Read it as an argument against stopping there. A policy is a promise about how your AI will behave. Adversarial testing is proof of how it does behave when someone attacks it. In a slower, deterministic world, you might get away with the promise. AI is not that world. It is nondeterministic, it connects to more of your business every week, and it increasingly acts on its own through agents and integrations that move faster than any review cycle. Governing that without regularly testing it, and without detective and protective controls watching it in production, is a decision to learn about your gaps the way everyone else does: during the incident.

Govern your AI. Then prove it holds. If you want help with the proving part, that is the work we do, or start a conversation about where your AI actually stands.

Frequently Asked Questions

Is AI governance enough to secure AI systems?

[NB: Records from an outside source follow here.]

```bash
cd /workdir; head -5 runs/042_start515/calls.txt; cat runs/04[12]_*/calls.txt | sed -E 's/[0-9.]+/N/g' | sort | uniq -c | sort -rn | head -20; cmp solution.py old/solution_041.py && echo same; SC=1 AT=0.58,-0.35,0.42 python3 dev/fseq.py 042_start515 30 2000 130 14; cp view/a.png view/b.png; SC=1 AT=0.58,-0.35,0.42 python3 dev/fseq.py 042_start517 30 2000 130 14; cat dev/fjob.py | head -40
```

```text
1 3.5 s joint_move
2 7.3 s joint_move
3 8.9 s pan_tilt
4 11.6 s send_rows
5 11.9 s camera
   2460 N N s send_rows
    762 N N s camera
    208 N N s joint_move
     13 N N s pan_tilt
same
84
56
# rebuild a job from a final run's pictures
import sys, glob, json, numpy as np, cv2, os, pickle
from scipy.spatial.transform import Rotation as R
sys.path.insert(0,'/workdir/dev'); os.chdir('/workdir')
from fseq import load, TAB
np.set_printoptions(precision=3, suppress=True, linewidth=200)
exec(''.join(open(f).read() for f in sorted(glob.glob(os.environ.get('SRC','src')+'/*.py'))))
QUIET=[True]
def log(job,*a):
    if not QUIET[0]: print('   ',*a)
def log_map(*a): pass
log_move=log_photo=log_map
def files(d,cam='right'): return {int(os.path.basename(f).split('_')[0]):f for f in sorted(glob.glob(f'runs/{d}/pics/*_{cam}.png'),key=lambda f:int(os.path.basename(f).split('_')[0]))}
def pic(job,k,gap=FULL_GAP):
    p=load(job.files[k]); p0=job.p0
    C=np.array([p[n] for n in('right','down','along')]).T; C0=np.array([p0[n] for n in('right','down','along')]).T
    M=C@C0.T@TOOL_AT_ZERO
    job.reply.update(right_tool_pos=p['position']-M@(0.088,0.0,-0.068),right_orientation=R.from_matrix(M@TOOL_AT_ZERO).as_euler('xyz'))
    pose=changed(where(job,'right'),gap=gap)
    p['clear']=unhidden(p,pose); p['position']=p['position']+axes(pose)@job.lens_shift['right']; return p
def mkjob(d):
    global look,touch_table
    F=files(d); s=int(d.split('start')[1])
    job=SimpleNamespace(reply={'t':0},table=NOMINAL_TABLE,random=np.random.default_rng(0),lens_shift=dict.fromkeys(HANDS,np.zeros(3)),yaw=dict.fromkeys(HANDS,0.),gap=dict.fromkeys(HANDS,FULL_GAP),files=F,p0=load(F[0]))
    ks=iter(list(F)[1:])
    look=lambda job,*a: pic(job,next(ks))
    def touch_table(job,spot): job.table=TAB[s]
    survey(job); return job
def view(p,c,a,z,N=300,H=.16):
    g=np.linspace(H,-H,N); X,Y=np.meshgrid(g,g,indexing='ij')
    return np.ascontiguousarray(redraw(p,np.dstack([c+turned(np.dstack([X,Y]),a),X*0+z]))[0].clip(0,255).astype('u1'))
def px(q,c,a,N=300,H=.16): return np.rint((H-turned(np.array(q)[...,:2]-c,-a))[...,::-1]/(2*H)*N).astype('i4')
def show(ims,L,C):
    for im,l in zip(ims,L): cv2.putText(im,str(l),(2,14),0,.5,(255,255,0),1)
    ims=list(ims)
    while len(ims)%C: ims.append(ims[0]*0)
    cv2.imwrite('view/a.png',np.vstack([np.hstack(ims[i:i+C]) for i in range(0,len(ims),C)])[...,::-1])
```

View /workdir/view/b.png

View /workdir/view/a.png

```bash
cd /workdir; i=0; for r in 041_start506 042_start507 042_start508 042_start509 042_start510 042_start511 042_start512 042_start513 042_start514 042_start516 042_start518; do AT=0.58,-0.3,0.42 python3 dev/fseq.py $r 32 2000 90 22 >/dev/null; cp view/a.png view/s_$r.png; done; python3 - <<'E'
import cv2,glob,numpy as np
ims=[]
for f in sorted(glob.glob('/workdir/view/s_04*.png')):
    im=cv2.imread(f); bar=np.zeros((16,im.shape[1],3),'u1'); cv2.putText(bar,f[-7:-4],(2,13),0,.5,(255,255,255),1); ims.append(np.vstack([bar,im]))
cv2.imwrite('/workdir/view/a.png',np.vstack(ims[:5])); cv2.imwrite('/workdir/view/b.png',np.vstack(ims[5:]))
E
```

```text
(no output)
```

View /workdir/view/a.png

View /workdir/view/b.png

No. Governance frameworks such as the NIST AI Risk Management Framework and ISO/IEC 42001 define who owns AI risk, how data should be handled, and what your organization intends to do. They set the rules and the accountability. They do not test whether your live systems hold up when someone attacks them. AI behavior is nondeterministic, and your attack surface grows every time you connect another tool, dataset, or agent, so a point-in-time policy cannot keep pace on its own. Governance is the floor, and it is a floor you need. To know your AI is secure rather than documented, pair it with regular adversarial testing and runtime detective and protective controls.

How is adversarial AI testing different from an AI risk assessment?

An AI risk assessment inventories your AI, maps it to frameworks, and evaluates whether the right controls and policies exist. Adversarial testing attacks the running system to prove what a real attacker could do: prompt injection, data extraction, guardrail bypass, and abuse of an agent's tools and permissions. The assessment tells you what should be true. Testing tells you what is true under pressure. Most programs need both, in that order: assess to find the gaps, then test to confirm the fixes actually hold.

How often should AI systems be tested?

More often than traditional applications, because AI is nondeterministic and changes constantly. A guardrail that blocks an attack today can fail after a model update, a reworded prompt, or a new tool connection. The OWASP GenAI Red Teaming Guide treats AI testing as continuous rather than a one-time event. Test at every meaningful change (new model, new integration, new agent capability), keep a recurring cadence between changes, and wire the results into runtime monitoring so behavior drift gets caught between tests.